Make-Ahead Shepherd’s Pie
Ingredients:
1 lb lean (at least 80%) ground beef
1 medium onion, chopped (1 cup) (if tolerated)
2 medium carrots, peeled, chopped (1 cup)
2 tablespoons all-purpose flour
1 1/2 teaspoons finely chopped fresh thyme leaves
1/2 teaspoon salt
1/4 teaspoon pepper (if tolerated)
1 cup chicken broth (without problem ingredients)
1/2 cup frozen peas (without problem ingredients)
1/2 cup frozen corn (without problem ingredients)
1 (4.7 oz.) pouch creamy butter mashed potatoes (without problem ingredients) or use left over mashed potatoes
Directions:
1. Heat oven to 400°F. Spray 8-inch square (2-quart) glass baking dish with cooking spray.
2. In 12-inch nonstick skillet, cook beef over medium-high heat 4 minutes, stirring frequently. Add onion and carrots; cook 4 to 6 minutes, stirring occasionally, until beef is browned and onion and carrots are softened. Add flour, thyme, salt and pepper; cook 1 minute, stirring frequently.
3. Gradually stir in broth; heat to boiling over medium-high heat. Cook until thickened, stirring frequently. Remove from heat; stir in frozen peas and corn; transfer mixture to baking dish.
4. Make mashed potatoes as directed on pouch. Spread potatoes evenly over mixture in baking dish. Bake 20 to 25 minutes or until heated through (165°F in center) and top is lightly browned. Let stand 10 minutes before serving.
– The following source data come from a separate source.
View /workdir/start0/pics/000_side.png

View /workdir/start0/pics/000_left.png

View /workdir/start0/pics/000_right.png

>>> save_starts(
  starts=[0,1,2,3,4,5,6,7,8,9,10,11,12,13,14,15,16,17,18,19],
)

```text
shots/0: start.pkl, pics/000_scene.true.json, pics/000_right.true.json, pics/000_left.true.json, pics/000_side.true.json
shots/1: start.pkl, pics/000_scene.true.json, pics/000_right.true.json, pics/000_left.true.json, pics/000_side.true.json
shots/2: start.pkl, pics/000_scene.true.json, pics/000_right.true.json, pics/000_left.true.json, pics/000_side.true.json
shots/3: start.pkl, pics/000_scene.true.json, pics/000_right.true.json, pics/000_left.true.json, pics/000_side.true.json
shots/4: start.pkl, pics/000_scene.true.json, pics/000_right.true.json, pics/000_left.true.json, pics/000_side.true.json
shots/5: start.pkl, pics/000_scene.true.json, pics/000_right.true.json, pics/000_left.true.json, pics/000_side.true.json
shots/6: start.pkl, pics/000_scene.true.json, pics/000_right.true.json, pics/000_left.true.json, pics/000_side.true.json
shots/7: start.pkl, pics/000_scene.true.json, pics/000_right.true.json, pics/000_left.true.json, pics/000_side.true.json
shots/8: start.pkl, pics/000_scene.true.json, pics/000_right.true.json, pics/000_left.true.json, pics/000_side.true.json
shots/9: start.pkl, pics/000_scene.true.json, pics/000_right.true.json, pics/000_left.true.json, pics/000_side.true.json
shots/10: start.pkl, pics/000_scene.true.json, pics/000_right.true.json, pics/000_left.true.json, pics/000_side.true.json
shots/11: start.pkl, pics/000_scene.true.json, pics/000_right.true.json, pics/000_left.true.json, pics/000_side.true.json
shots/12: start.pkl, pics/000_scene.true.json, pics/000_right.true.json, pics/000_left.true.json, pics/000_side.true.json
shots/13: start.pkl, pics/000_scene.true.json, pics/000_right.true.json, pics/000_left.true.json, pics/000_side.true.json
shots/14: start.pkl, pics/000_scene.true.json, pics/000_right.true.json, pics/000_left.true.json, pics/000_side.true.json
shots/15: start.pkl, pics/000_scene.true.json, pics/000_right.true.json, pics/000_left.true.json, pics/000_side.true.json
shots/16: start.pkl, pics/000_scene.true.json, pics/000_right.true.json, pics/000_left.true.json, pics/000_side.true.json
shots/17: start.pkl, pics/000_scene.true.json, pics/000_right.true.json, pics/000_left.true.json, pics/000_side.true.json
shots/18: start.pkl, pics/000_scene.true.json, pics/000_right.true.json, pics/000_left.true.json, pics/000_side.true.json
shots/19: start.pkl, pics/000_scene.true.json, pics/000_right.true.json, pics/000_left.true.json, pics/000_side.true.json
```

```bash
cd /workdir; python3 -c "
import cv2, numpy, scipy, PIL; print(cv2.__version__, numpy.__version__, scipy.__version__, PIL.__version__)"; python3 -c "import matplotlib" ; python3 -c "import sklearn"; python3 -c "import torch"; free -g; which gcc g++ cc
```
5. To freeze: Cook beef filling as directed in recipe, but do not add frozen peas and corn. Cover and refrigerate 30 to 40 minutes. Transfer to 1-quart freezer container; freeze up to 2 months. To bake: Heat oven to 400°F. Spray microwavable 8-inch square (2-quart) glass baking dish with cooking spray. Place frozen beef filling container in large bowl filled with hot water about 5 minutes or until filling can be slid out of container into 8-inch square dish. Cover with plastic wrap; microwave on High 5 minutes; stir well. Cover and microwave 3 minutes longer; stir well. Continue heating another 3 to 4 minutes (checking and stirring every minute) until heated through. Stir in frozen peas and corn. Continue as directed in recipe.